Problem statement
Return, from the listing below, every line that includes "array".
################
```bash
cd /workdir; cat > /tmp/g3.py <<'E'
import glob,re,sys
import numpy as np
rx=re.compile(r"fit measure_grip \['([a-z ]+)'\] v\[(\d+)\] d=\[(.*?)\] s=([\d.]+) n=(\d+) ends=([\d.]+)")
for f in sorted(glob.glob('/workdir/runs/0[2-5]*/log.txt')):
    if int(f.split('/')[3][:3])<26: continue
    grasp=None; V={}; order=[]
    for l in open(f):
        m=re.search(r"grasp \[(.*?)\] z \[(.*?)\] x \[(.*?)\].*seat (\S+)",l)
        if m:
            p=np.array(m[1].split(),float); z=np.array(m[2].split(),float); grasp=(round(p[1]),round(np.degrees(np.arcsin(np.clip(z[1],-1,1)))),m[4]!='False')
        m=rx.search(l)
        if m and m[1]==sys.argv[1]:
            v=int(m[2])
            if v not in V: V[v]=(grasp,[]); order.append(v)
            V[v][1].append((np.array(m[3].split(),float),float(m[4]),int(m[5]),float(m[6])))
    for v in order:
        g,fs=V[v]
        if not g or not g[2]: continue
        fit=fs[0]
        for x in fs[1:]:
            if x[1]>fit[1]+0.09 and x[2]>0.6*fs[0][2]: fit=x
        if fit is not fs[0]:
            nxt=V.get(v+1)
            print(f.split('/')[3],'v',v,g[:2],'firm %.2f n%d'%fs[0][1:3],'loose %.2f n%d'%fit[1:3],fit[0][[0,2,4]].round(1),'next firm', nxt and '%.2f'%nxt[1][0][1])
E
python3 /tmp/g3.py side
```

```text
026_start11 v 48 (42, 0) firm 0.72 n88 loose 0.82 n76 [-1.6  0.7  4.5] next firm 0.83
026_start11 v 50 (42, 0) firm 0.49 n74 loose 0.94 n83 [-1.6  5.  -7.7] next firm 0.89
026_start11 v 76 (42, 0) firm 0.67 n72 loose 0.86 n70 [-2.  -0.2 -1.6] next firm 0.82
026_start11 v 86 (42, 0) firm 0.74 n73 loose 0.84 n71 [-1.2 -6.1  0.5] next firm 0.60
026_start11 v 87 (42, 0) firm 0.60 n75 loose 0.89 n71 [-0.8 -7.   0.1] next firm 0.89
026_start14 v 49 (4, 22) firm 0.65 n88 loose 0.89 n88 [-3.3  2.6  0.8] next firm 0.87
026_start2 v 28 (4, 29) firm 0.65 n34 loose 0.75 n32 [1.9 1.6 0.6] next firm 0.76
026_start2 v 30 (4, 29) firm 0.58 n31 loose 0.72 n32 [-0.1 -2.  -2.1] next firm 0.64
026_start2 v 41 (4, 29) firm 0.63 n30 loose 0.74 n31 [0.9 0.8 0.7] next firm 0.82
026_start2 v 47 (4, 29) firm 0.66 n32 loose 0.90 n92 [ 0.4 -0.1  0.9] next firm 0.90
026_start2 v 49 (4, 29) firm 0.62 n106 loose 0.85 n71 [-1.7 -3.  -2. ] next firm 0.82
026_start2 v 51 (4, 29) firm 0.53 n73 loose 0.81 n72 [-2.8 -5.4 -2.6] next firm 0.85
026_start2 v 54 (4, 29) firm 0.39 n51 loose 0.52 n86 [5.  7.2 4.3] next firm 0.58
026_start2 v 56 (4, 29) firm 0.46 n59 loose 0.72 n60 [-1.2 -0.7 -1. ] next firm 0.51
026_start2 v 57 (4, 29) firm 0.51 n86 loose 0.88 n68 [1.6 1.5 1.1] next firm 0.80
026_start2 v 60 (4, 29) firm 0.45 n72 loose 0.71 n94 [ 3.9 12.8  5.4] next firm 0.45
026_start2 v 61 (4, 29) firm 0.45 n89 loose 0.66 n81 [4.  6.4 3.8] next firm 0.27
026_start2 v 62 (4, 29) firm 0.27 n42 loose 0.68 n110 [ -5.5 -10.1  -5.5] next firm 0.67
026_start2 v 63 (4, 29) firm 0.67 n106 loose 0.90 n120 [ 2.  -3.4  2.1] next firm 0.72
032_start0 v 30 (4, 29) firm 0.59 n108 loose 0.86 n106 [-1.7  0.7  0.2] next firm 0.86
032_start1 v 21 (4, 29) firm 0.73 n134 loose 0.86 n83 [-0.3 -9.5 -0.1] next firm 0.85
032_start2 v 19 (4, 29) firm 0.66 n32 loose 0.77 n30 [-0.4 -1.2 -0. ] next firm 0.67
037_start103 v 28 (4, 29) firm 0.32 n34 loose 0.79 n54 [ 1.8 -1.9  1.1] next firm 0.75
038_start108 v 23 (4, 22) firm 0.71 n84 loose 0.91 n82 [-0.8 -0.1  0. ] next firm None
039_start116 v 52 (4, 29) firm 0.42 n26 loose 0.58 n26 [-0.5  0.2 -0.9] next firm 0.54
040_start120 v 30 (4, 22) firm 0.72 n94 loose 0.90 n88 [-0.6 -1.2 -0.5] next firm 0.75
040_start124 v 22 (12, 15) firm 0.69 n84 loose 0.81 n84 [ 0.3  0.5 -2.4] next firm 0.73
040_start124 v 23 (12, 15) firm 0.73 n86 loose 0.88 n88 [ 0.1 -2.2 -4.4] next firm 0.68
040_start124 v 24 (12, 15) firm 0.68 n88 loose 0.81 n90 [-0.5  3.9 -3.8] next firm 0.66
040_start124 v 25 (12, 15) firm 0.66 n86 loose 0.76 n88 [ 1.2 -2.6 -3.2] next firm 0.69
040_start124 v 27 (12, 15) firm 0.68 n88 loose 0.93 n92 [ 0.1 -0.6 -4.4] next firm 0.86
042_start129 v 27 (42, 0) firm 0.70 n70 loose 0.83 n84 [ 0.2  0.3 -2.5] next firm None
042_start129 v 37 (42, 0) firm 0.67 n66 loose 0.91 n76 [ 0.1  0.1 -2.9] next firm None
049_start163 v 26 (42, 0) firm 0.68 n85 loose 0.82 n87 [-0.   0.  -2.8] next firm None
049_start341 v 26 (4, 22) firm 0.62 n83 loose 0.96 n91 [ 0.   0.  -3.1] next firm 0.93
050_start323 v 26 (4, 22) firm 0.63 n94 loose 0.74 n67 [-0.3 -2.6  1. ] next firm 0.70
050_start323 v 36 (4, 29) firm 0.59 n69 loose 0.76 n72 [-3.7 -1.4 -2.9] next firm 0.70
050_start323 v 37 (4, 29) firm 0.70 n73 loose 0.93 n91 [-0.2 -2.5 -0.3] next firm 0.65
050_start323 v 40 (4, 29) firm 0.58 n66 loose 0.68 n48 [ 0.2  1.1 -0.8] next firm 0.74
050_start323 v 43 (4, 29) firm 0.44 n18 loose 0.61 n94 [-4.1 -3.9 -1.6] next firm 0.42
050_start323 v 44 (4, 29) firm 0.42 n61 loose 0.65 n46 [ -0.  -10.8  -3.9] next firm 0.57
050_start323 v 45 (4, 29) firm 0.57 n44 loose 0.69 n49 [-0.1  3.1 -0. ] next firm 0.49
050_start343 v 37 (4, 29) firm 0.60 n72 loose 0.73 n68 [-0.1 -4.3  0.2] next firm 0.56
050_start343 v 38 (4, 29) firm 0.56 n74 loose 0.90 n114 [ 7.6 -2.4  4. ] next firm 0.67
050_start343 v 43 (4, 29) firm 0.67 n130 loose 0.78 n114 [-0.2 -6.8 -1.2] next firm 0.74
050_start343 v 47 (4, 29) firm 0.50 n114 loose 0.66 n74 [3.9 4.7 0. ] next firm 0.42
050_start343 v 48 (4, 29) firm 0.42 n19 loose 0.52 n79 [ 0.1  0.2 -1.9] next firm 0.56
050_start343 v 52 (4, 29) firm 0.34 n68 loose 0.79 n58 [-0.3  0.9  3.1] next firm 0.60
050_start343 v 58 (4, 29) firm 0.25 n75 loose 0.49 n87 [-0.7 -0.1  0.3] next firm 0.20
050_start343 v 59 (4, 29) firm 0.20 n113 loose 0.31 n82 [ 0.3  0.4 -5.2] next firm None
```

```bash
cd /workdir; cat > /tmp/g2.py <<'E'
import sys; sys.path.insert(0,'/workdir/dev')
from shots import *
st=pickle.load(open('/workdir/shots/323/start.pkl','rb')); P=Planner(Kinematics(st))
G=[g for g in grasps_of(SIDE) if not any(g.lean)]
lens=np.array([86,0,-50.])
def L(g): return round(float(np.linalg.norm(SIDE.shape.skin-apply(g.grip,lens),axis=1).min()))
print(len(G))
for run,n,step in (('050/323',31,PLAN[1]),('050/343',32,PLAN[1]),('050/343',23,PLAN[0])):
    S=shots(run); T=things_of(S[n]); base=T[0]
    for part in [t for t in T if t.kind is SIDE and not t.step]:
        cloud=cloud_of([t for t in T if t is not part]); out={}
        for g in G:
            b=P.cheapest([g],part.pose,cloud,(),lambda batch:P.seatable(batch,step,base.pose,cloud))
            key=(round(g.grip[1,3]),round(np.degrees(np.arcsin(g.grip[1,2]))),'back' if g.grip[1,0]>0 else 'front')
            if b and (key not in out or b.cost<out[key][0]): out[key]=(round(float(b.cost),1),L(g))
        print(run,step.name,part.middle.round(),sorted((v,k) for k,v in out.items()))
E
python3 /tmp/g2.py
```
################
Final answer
            p=np.array(m[1].split(),float); z=np.array(m[2].split(),float); grasp=(round(p[1]),round(np.degrees(np.arcsin(np.clip(z[1],-1,1)))),m[4]!='False')
            V[v][1].append((np.array(m[3].split(),float),float(m[4]),int(m[5]),float(m[6])))
lens=np.array([86,0,-50.])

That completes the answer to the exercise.